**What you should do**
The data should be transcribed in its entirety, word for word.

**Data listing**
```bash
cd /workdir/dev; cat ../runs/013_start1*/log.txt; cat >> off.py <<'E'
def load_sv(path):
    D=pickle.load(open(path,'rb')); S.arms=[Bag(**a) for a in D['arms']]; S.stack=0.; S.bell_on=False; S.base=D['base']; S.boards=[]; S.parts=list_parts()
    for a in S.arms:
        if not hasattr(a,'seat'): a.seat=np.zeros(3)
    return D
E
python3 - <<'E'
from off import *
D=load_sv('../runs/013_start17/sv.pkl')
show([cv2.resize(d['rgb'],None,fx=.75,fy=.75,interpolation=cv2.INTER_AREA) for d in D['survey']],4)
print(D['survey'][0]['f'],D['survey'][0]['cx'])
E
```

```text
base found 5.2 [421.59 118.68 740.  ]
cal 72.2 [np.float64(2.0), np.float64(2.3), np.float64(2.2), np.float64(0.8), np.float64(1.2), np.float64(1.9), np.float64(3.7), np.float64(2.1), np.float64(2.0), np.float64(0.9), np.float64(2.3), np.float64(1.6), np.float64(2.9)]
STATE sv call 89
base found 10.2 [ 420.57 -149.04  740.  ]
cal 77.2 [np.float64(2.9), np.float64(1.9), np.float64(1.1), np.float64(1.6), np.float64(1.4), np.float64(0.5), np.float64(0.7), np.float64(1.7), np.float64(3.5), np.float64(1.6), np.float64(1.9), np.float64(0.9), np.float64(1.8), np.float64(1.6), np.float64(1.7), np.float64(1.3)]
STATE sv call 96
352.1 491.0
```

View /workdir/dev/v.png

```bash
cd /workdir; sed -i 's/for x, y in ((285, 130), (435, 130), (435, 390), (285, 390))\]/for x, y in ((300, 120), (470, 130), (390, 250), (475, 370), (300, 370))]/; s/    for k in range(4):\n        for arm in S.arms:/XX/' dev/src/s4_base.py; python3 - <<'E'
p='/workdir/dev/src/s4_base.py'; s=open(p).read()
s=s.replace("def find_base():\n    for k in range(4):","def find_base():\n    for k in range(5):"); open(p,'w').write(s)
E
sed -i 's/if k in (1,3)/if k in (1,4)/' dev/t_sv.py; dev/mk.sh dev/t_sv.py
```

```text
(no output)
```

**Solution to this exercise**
```bash
cd /workdir/dev; cat ../runs/013_start1*/log.txt; cat >> off.py <<'E'
def load_sv(path):
    D=pickle.load(open(path,'rb')); S.arms=[Bag(**a) for a in D['arms']]; S.stack=0.; S.bell_on=False; S.base=D['base']; S.boards=[]; S.parts=list_parts()
    for a in S.arms:
        if not hasattr(a,'seat'): a.seat=np.zeros(3)
    return D
E
python3 - <<'E'
from off import *
D=load_sv('../runs/013_start17/sv.pkl')
show([cv2.resize(d['rgb'],None,fx=.75,fy=.75,interpolation=cv2.INTER_AREA) for d in D['survey']],4)
print(D['survey'][0]['f'],D['survey'][0]['cx'])
E
```

```text
base found 5.2 [421.59 118.68 740.  ]
cal 72.2 [np.float64(2.0), np.float64(2.3), np.float64(2.2), np.float64(0.8), np.float64(1.2), np.float64(1.9), np.float64(3.7), np.float64(2.1), np.float64(2.0), np.float64(0.9), np.float64(2.3), np.float64(1.6), np.float64(2.9)]
STATE sv call 89
base found 10.2 [ 420.57 -149.04  740.  ]
cal 77.2 [np.float64(2.9), np.float64(1.9), np.float64(1.1), np.float64(1.6), np.float64(1.4), np.float64(0.5), np.float64(0.7), np.float64(1.7), np.float64(3.5), np.float64(1.6), np.float64(1.9), np.float64(0.9), np.float64(1.8), np.float64(1.6), np.float64(1.7), np.float64(1.3)]
STATE sv call 96
352.1 491.0
```

View /workdir/dev/v.png

```bash
cd /workdir; sed -i 's/for x, y in ((285, 130), (435, 130), (435, 390), (285, 390))\]/for x, y in ((300, 120), (470, 130), (390, 250), (475, 370), (300, 370))]/; s/    for k in range(4):\n        for arm in S.arms:/XX/' dev/src/s4_base.py; python3 - <<'E'
p='/workdir/dev/src/s4_base.py'; s=open(p).read()
s=s.replace("def find_base():\n    for k in range(4):","def find_base():\n    for k in range(5):"); open(p,'w').write(s)
E
sed -i 's/if k in (1,3)/if k in (1,4)/' dev/t_sv.py; dev/mk.sh dev/t_sv.py
```

```text
(no output)
```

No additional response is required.